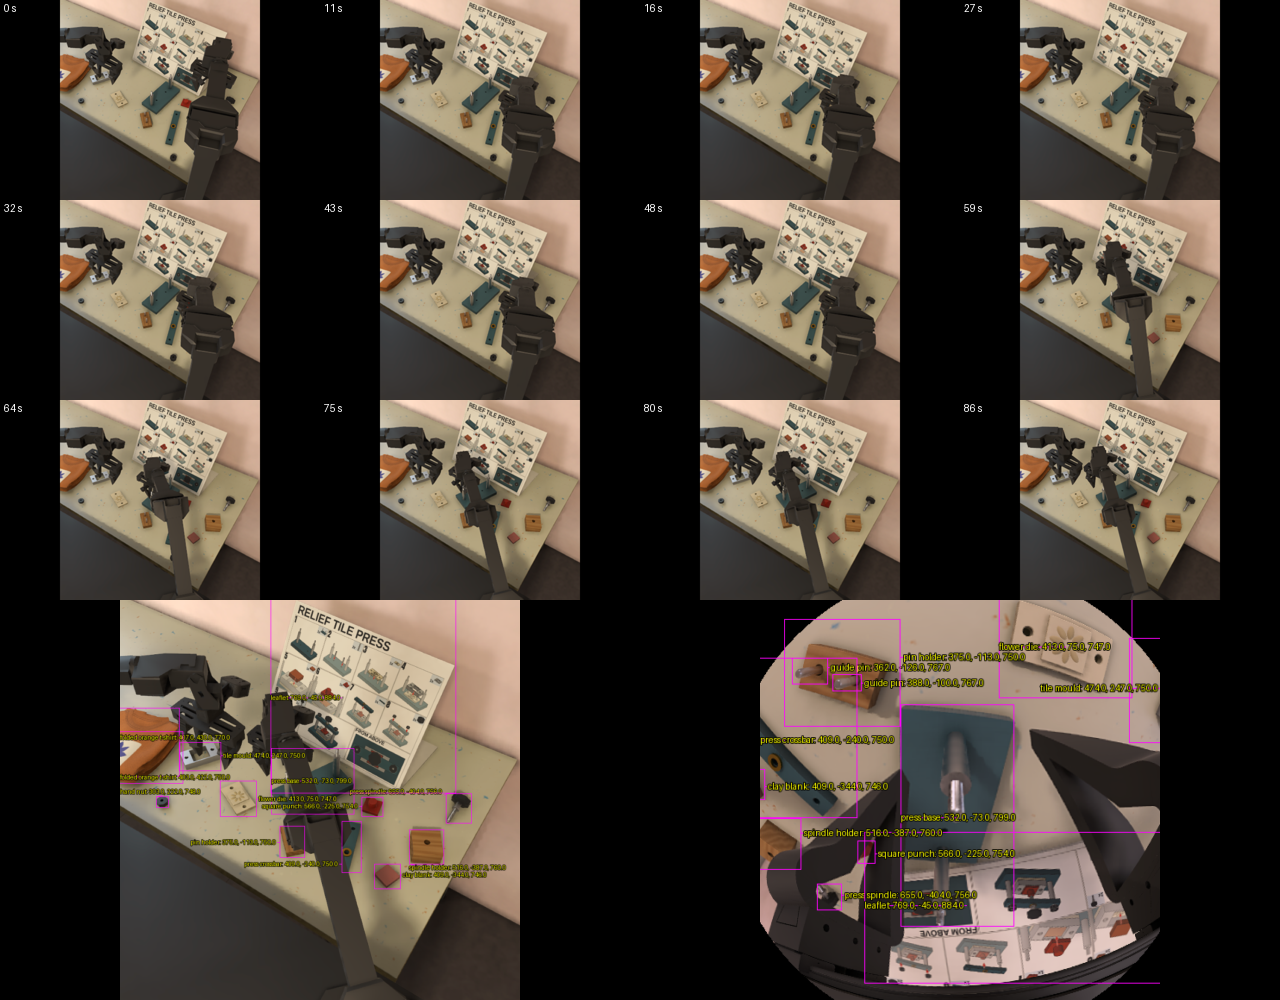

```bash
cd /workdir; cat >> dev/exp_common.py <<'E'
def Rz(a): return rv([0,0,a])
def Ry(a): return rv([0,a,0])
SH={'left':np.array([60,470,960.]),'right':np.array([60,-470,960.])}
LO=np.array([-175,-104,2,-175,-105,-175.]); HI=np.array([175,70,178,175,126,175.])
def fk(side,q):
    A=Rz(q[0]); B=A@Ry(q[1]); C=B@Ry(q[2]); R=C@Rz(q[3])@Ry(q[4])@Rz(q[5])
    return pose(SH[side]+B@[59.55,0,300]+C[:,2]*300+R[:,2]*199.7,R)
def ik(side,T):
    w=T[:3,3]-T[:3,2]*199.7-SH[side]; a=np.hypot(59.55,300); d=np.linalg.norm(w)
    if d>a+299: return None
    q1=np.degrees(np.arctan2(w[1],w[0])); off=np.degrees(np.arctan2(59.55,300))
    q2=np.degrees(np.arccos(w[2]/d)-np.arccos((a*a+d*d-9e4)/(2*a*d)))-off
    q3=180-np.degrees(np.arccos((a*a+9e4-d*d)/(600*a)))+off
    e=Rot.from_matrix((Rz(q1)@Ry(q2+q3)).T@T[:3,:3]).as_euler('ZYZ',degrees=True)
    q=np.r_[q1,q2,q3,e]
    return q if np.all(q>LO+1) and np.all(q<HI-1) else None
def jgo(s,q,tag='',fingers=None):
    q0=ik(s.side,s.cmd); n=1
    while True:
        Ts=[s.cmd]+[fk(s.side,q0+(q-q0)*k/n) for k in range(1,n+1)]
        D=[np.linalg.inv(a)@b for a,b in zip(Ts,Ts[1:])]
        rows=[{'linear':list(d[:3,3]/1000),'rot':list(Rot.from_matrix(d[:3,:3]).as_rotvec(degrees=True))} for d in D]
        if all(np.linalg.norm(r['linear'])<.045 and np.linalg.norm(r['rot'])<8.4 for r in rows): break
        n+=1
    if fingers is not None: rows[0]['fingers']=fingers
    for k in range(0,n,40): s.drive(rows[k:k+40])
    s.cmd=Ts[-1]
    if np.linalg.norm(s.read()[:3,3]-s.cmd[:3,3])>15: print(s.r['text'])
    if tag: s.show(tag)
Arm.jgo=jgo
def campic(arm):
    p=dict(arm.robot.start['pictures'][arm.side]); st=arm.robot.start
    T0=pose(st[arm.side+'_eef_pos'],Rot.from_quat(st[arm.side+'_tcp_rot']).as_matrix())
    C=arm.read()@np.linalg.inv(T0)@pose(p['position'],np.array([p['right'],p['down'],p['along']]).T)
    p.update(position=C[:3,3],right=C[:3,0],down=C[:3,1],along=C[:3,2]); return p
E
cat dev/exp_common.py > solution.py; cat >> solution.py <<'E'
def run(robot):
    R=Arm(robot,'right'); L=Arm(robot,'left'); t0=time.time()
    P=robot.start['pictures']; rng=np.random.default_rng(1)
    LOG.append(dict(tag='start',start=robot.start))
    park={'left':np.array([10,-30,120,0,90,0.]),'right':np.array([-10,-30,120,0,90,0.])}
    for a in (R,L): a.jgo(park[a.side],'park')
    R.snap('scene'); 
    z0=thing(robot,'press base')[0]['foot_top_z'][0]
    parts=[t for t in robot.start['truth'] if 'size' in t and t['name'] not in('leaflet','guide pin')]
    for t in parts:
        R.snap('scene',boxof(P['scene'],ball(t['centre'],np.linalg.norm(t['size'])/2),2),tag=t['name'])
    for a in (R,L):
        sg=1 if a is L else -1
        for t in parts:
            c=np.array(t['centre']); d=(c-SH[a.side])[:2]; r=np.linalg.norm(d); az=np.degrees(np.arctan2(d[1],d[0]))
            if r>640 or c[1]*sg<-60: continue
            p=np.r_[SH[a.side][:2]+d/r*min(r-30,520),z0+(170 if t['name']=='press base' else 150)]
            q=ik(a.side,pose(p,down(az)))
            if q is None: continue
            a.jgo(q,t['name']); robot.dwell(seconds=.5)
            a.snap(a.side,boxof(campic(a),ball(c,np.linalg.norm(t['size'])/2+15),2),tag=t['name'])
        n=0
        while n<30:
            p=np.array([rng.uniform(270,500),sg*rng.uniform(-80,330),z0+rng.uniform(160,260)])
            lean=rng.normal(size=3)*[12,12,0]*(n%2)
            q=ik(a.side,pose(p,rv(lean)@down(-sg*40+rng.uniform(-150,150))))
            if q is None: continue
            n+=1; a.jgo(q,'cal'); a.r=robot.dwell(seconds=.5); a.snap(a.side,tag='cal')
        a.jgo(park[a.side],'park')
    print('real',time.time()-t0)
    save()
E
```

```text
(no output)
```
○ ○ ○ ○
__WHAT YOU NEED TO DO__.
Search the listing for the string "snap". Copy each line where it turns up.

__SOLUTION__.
    R.snap('scene'); 
        R.snap('scene',boxof(P['scene'],ball(t['centre'],np.linalg.norm(t['size'])/2),2),tag=t['name'])
            a.snap(a.side,boxof(campic(a),ball(c,np.linalg.norm(t['size'])/2+15),2),tag=t['name'])
            n+=1; a.jgo(q,'cal'); a.r=robot.dwell(seconds=.5); a.snap(a.side,tag='cal')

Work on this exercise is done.